HRH The Crown Princess visits Ethiopia

From 16-18 February, Her Royal Highness The Crown Princess and trade and development cooperation minister Mogens Jensen travel in Ethiopia

The visit in Ethiopia will have a two-part focus, partly on women’s health and rights in humanitarian crisis situations and partly on female circumcision.

The trade and development cooperation minister and The Crown Princess will meet with a number of international and civil society organizations and leading persons in the area of women’s health and rights, and they will be enlightened about the complex of problems as well as possible solution models. That also applies to the particular challenges and vulnerabilities women and children face in humanitarian crises, including, among other things, gender-based violence.

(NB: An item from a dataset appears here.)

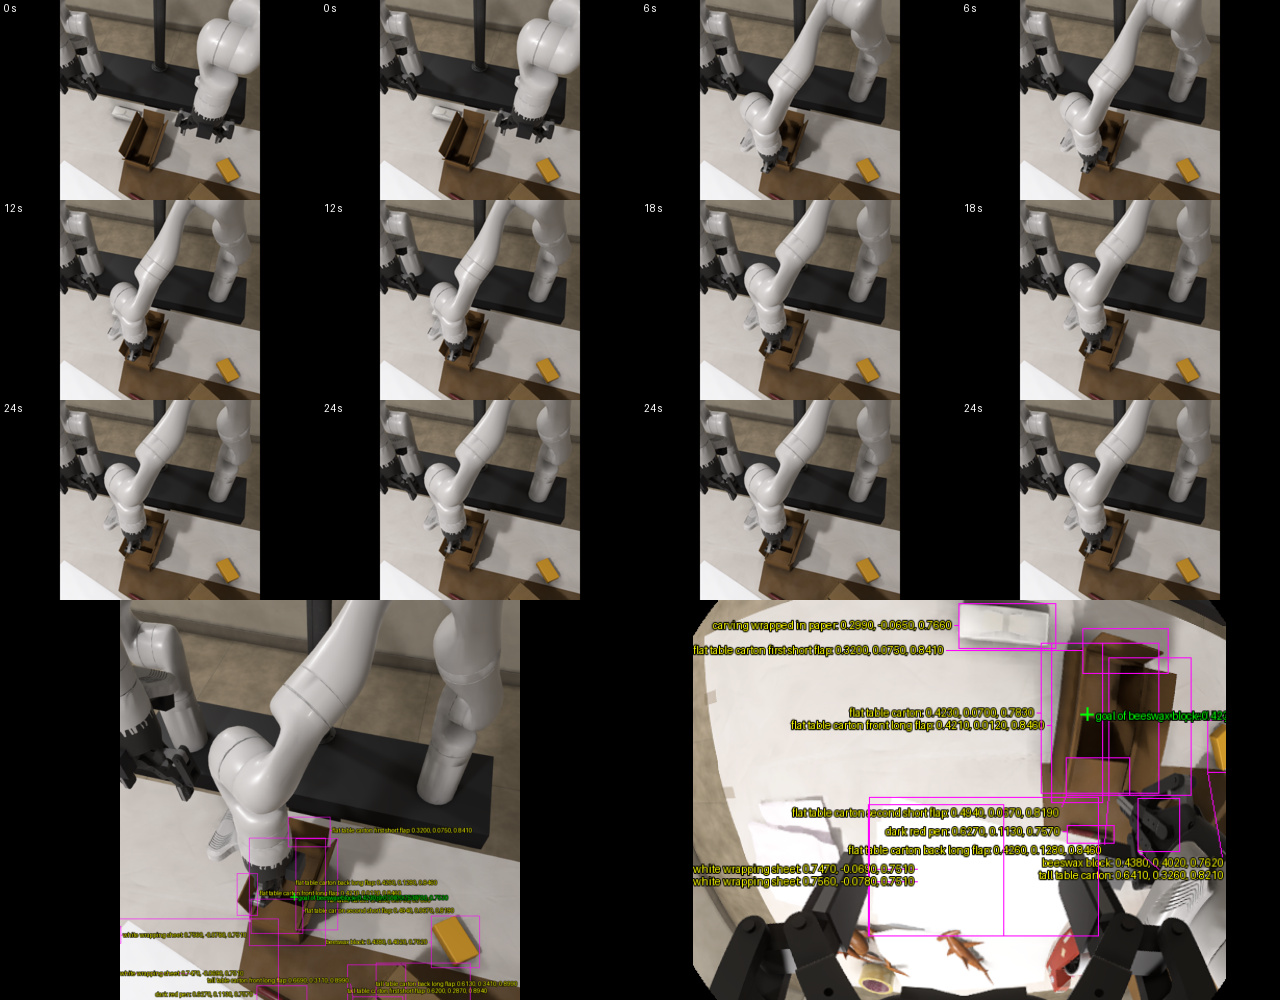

In the capital, Addis Ababa, Her Royal Highness and Mogens Jensen will, in addition, meet with Ethiopian women entrepreneurs. Mogens Jensen will also carry out individual political discussions.

Background

Even though circumcision of women is forbidden by law in Ethiopia, the country has continued to have one of the highest incidences of this practice in the world, with around 75 percent circumcised. A sustained focus is therefore crucial to maintain and accelerate the effort to reduce the number of circumcised girls and women if Ethiopia is to reach its own goal of abolishing female circumcision before 2025. On the worldwide scale, it is estimated that there are 125 million circumcised girls and women, and, looking forward, 30 million are at risk of being circumcised.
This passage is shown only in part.